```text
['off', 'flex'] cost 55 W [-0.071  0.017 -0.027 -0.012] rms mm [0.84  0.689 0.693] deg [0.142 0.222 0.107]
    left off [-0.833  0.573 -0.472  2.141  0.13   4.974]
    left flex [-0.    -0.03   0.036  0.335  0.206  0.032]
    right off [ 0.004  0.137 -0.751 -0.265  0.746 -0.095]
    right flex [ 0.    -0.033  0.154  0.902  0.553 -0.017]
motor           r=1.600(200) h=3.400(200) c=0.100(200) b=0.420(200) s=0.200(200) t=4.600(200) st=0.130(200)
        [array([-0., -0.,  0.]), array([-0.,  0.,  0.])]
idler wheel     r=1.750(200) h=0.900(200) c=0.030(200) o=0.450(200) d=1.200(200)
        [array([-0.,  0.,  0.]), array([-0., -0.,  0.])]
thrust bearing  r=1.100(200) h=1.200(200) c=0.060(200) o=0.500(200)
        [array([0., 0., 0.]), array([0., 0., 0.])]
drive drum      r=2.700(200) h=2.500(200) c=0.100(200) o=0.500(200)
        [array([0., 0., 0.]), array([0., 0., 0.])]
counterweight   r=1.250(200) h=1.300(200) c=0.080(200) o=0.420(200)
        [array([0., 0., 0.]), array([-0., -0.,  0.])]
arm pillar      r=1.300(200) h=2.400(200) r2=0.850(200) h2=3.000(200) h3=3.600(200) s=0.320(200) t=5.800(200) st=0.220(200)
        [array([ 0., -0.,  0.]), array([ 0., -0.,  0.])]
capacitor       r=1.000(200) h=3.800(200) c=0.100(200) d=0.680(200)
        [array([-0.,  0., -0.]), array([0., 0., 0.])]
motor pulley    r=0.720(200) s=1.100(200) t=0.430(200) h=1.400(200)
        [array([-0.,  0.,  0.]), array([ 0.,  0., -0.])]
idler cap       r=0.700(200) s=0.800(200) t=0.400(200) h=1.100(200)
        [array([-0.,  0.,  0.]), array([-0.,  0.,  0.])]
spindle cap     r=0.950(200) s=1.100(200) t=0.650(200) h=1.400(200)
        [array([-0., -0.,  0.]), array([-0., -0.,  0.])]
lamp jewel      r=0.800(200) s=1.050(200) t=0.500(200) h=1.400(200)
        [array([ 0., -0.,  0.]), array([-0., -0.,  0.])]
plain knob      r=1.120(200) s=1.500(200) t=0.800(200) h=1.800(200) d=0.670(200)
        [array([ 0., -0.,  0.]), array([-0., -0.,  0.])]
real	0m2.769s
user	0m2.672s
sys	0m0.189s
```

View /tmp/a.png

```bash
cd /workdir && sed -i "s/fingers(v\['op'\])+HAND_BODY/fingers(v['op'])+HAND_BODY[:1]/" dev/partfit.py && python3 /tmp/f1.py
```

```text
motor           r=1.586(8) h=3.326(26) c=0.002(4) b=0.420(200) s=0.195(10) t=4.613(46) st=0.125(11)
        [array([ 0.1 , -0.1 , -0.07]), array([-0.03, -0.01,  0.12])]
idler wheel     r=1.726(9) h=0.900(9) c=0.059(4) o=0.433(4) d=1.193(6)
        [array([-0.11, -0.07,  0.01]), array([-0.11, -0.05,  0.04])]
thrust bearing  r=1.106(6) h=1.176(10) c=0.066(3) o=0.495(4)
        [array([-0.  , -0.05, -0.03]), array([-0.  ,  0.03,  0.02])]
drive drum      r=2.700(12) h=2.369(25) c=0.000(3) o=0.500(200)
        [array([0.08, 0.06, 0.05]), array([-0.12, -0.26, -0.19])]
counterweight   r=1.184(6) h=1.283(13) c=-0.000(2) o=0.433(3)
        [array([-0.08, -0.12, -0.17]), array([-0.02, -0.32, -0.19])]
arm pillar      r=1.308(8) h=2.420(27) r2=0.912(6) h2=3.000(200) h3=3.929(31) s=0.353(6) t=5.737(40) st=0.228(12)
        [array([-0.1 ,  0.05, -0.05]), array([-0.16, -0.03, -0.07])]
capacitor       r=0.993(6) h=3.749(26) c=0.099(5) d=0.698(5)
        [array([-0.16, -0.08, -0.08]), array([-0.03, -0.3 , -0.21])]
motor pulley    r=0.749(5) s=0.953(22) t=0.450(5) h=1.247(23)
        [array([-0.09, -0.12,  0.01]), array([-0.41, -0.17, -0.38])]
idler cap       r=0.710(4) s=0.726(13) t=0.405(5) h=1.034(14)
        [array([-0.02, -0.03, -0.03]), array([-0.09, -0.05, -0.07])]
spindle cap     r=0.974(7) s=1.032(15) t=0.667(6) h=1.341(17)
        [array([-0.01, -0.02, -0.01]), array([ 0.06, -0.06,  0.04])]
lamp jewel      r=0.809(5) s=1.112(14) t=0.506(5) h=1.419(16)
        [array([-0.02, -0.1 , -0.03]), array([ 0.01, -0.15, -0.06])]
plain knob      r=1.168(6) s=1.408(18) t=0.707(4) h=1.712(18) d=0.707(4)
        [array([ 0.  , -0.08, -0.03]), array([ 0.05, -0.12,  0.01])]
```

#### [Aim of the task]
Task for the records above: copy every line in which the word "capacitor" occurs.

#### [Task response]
capacitor       r=1.000(200) h=3.800(200) c=0.100(200) d=0.680(200)
capacitor       r=0.993(6) h=3.749(26) c=0.099(5) d=0.698(5)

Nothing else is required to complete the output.